Fry the Lemon Slices:
In a small, separate skillet, add a small amount of oil. Fry the thin lemon slices until they are lightly browned, translucent, and crispy on the edges. Remove and drain on a paper towel.
Melt the Cheese and Prosciutto
Preheat:
Your oven's broiler or set a toaster oven to high. Place the pan-fried flounder fillets on a baking sheet. Lay two slices of prosciutto ham and one slice of smoked provolone cheese on top of each fillet
Broil:
1–2 minutes, or just until the cheese is melted and the prosciutto is slightly warmed and crinkled.
Make the Brown Butter Sauce
Prep Butter:
In a small saucepan, melt the 4 tablespoons of butter over medium heat.

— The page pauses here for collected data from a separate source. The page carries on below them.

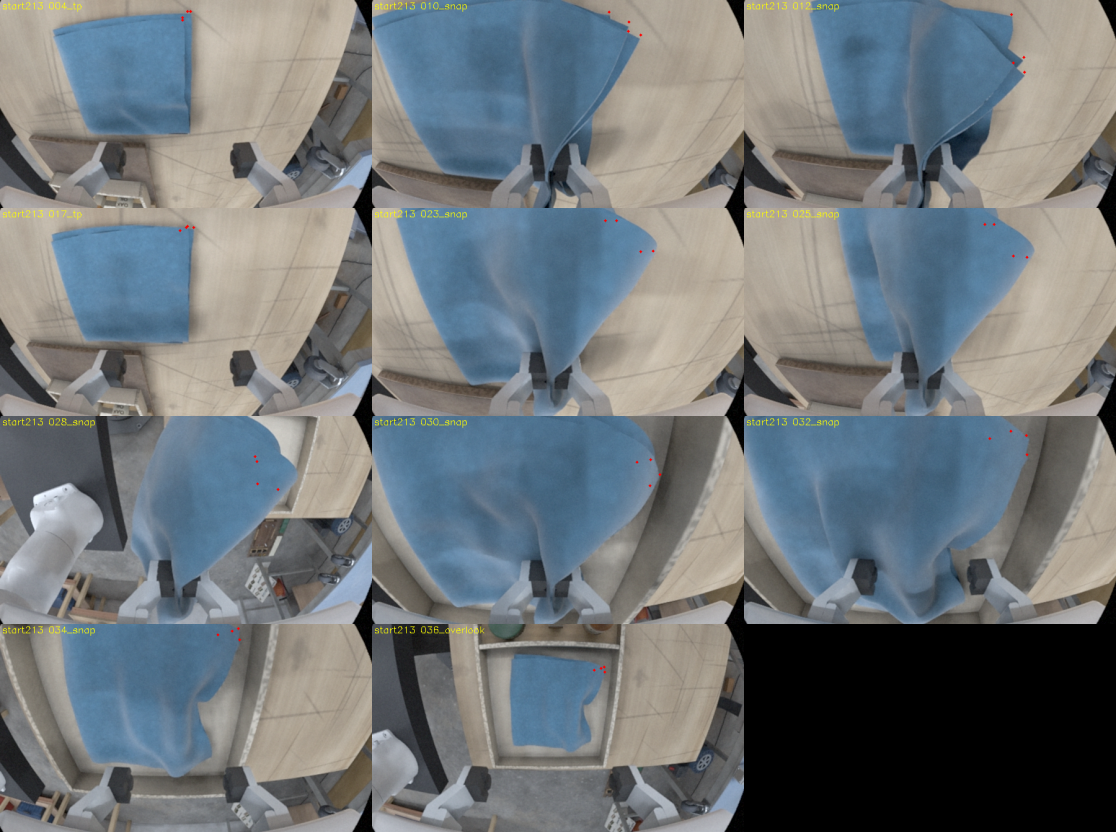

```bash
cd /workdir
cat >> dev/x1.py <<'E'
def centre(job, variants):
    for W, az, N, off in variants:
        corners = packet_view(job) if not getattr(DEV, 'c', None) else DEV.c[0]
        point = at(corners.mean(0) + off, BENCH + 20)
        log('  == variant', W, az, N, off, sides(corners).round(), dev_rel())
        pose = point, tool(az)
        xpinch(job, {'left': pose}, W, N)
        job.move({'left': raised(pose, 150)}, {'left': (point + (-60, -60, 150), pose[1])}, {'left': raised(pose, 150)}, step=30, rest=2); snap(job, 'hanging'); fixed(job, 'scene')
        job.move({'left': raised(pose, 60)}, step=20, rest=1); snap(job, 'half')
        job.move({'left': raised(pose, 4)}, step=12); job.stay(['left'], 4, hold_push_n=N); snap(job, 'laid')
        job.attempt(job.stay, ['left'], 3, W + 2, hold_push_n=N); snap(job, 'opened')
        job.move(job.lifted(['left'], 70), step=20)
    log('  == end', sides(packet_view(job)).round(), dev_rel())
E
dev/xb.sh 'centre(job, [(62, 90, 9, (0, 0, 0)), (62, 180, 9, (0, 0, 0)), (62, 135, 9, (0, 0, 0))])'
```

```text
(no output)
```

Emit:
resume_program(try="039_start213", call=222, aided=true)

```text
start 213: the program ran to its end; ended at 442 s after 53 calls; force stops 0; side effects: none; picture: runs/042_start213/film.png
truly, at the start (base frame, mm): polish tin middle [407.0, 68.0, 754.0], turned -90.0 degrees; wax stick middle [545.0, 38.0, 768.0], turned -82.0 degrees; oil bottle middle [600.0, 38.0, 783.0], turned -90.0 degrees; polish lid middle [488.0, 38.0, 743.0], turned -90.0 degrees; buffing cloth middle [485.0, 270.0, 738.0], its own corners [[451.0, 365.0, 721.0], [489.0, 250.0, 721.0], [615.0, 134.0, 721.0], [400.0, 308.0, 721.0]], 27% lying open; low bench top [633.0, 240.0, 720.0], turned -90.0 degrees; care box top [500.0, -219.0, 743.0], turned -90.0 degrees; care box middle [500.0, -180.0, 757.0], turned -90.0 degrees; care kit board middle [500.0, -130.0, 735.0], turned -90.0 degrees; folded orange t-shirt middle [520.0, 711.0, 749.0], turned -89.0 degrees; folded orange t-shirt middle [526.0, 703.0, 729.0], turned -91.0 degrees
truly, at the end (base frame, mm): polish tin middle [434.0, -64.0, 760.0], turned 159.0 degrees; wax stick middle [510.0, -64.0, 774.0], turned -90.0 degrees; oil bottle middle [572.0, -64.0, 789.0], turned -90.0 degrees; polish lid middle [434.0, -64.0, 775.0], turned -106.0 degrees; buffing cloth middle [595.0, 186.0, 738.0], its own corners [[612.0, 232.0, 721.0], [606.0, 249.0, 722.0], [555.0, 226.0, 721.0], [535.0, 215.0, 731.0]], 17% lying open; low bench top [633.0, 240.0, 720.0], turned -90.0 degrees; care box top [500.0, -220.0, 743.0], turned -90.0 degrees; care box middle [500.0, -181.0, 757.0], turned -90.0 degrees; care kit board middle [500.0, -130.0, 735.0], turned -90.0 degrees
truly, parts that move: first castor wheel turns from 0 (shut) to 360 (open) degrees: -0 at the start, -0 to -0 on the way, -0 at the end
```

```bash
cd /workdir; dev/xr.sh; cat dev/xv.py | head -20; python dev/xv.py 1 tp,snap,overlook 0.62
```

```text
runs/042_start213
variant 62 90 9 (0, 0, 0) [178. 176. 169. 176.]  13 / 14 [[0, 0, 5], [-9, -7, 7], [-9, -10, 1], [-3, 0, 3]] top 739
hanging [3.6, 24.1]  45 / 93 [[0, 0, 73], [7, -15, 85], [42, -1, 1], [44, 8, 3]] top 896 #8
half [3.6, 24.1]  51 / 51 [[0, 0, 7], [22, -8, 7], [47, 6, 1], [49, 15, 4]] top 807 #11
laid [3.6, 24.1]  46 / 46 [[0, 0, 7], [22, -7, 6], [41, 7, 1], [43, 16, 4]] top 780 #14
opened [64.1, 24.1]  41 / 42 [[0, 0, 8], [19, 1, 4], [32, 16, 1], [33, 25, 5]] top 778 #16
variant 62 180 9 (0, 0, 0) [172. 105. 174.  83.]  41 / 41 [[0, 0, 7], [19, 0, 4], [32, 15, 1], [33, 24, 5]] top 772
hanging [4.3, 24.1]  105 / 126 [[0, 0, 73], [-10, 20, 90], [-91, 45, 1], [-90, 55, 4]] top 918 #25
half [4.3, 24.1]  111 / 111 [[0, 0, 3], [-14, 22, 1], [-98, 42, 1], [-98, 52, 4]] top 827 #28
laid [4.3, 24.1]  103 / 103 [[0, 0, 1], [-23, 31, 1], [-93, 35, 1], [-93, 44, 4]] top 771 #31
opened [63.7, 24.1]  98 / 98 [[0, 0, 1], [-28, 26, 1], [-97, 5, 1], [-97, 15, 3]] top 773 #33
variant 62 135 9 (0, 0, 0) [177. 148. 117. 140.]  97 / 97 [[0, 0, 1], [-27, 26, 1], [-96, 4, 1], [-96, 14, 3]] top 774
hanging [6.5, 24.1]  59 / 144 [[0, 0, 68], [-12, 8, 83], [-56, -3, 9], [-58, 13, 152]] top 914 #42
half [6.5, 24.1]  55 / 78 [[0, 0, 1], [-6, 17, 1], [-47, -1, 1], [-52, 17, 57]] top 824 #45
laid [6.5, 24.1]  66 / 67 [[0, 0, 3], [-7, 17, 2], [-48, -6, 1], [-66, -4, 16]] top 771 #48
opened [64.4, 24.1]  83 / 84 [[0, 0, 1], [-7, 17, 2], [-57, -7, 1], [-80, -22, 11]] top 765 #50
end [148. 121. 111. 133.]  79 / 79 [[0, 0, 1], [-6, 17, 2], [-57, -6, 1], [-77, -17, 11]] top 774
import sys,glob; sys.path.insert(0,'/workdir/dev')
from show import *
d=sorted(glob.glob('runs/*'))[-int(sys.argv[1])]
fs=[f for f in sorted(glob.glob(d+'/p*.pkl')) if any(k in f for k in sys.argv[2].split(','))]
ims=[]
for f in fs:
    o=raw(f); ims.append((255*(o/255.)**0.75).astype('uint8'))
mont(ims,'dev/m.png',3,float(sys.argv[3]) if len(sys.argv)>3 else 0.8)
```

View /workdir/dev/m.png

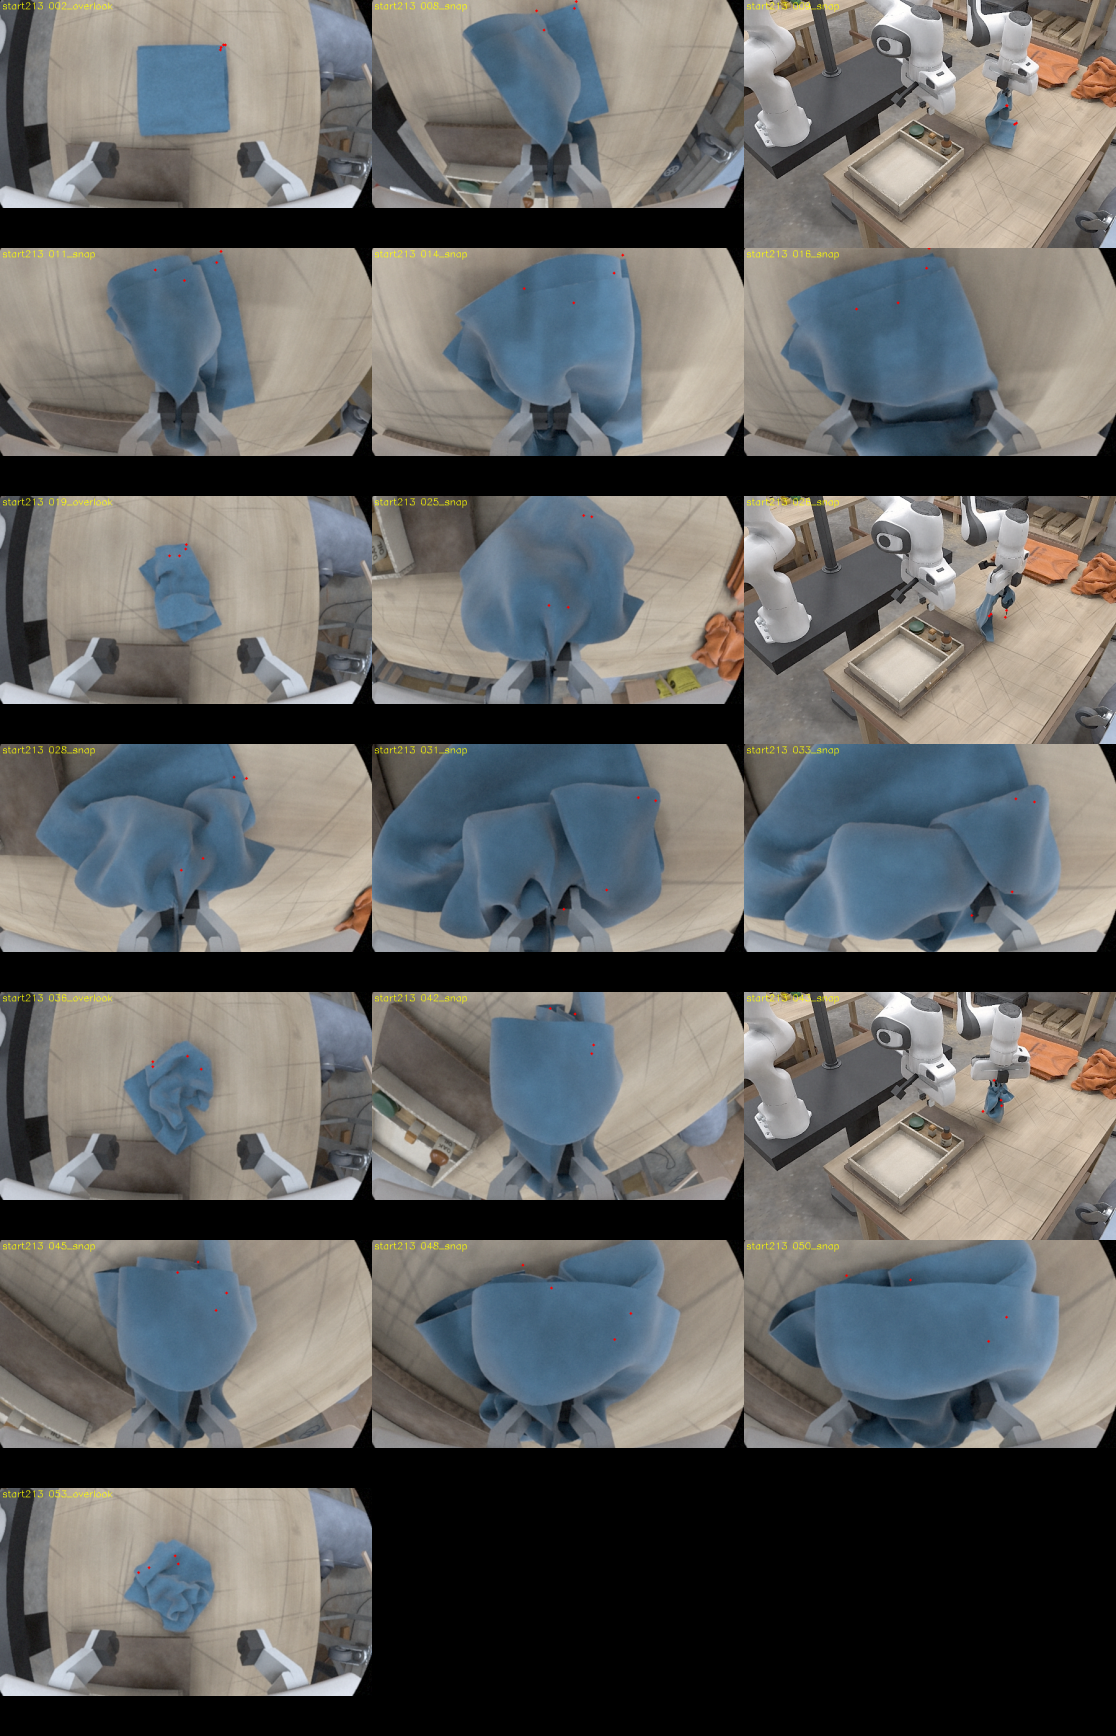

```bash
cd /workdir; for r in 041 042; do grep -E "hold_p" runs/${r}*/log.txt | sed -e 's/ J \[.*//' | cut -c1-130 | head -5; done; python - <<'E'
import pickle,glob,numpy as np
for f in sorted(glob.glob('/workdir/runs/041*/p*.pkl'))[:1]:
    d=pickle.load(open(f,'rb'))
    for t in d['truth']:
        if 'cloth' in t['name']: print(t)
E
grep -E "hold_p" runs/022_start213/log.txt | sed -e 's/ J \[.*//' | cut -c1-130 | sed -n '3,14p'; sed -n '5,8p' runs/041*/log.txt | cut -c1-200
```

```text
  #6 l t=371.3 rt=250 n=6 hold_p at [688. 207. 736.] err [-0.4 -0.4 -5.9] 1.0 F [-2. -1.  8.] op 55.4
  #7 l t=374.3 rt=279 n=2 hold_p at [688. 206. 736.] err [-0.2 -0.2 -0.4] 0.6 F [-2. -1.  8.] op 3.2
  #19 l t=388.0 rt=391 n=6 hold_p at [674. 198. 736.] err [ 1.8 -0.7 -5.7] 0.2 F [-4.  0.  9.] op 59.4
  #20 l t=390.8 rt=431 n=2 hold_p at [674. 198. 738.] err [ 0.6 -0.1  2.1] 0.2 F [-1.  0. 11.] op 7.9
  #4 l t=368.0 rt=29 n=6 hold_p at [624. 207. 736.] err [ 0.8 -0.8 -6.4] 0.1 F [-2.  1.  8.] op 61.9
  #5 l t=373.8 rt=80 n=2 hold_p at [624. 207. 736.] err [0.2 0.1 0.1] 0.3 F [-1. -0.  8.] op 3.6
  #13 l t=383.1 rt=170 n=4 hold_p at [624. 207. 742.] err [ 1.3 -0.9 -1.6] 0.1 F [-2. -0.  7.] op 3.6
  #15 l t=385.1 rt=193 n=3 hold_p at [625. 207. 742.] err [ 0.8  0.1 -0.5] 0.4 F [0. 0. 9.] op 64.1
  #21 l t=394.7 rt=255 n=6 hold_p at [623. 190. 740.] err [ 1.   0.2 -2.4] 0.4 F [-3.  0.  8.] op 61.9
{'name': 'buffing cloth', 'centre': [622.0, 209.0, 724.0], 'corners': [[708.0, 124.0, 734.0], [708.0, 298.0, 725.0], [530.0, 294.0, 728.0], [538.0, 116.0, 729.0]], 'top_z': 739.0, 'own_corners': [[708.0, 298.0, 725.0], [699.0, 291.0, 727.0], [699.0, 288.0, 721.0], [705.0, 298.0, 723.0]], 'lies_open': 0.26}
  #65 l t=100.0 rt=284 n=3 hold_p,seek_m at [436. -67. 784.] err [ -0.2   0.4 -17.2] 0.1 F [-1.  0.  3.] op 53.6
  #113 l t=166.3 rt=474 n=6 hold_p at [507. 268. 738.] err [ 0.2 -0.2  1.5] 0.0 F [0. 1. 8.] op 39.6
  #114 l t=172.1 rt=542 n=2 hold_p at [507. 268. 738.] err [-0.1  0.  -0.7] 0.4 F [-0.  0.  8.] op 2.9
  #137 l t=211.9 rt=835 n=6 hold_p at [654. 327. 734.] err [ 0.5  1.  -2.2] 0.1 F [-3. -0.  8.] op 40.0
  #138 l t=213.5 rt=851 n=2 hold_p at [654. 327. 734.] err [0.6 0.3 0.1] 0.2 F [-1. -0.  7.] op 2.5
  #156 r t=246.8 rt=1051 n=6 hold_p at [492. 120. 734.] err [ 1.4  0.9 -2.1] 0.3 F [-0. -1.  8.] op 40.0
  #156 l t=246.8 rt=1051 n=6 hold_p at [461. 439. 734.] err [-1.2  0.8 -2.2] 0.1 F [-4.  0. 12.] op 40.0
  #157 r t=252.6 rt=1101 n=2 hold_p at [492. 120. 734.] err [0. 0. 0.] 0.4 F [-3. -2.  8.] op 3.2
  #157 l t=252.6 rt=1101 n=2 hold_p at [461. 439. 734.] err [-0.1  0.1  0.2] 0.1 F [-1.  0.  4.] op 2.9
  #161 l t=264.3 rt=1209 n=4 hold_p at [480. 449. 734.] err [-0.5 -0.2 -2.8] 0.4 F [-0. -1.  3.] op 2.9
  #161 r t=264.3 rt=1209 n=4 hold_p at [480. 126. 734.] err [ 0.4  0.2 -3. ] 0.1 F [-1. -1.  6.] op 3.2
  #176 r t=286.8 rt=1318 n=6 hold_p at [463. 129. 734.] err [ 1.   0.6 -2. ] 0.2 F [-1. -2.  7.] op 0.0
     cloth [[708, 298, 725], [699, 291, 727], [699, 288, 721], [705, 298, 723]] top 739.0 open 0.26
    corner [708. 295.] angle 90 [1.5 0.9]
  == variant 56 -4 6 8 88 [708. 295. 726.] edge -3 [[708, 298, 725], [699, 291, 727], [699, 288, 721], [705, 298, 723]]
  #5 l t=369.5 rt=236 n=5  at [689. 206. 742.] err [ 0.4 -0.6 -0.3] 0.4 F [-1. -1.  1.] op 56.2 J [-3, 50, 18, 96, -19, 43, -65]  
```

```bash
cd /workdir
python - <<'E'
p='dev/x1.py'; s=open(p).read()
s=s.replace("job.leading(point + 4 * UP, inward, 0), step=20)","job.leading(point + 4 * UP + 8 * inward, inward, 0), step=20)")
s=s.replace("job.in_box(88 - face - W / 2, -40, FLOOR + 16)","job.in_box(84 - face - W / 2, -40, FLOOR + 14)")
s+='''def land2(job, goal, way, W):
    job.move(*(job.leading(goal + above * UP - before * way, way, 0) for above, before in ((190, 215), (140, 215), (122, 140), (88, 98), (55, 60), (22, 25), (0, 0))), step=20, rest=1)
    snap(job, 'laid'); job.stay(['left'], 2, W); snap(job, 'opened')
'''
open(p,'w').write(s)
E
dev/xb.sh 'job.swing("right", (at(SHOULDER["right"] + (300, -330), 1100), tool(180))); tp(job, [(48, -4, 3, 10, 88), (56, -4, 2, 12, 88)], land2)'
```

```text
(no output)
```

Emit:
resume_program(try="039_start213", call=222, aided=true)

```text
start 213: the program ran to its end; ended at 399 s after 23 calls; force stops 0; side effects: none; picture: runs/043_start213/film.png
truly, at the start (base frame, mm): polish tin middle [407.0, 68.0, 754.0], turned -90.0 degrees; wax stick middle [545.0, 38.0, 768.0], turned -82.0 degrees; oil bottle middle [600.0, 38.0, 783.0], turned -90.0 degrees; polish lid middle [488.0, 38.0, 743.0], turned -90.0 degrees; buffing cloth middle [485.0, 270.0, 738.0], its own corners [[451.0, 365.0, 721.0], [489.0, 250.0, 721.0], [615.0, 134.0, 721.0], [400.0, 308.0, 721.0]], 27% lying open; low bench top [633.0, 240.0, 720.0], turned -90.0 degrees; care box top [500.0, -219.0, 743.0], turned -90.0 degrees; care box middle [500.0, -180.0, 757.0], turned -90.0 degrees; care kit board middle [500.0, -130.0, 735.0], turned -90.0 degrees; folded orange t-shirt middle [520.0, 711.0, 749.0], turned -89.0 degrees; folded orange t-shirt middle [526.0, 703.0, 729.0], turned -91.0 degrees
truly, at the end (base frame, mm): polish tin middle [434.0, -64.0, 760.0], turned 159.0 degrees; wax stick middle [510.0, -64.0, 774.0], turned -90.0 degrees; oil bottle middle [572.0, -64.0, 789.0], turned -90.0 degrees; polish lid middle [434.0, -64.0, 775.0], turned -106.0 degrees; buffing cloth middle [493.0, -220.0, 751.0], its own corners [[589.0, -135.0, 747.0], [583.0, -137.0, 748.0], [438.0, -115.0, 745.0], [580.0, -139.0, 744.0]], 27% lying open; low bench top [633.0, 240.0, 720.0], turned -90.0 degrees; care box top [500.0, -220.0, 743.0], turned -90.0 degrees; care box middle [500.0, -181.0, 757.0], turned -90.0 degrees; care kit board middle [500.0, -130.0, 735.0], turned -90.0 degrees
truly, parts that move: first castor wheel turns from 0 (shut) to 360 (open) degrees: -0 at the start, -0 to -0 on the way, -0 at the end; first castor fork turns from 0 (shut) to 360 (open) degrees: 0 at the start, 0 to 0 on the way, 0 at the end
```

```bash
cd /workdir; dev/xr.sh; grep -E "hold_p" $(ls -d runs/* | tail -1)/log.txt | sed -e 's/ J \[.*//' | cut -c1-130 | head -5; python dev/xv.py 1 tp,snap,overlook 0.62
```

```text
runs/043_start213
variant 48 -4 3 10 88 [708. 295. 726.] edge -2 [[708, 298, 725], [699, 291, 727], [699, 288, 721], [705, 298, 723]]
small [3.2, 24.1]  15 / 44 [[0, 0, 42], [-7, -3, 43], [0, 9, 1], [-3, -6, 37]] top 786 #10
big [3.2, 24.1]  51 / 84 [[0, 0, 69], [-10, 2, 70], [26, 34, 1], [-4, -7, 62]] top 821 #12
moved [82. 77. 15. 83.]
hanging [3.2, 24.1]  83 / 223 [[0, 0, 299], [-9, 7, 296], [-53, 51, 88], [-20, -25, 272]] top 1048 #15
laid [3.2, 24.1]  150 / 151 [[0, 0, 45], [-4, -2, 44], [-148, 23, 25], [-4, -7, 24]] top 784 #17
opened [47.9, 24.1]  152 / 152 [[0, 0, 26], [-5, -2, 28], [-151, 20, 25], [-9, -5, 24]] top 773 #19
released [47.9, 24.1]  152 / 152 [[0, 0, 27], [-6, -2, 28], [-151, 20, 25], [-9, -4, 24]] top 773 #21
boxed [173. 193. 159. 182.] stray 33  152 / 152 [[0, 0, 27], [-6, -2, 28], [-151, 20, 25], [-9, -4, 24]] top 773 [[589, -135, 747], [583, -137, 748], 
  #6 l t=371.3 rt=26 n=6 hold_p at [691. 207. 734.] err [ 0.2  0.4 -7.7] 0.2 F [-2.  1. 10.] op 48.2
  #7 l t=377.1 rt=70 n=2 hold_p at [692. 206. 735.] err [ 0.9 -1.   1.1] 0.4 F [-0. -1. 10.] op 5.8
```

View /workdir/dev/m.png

Continue cooking, stirring occasionally, until the butter melts, foams, and the milk solids at the bottom begin to brown and smell nutty (beurre noisette). This should take 3–5 minutes.
Finish Sauce:
Remove the pan from the heat immediately to stop the cooking. Stir in the capers and the optional fresh lemon juice for balance.
Final Assembly
Place
A bed of wild arugula and sliced tomatoes on each plate.
Top
The greens with the Flounder Saltimbocca cutlets.
Spoon
the brown butter sauce over the fish and garnish with the crispy fried lemon slices. Serve immediately.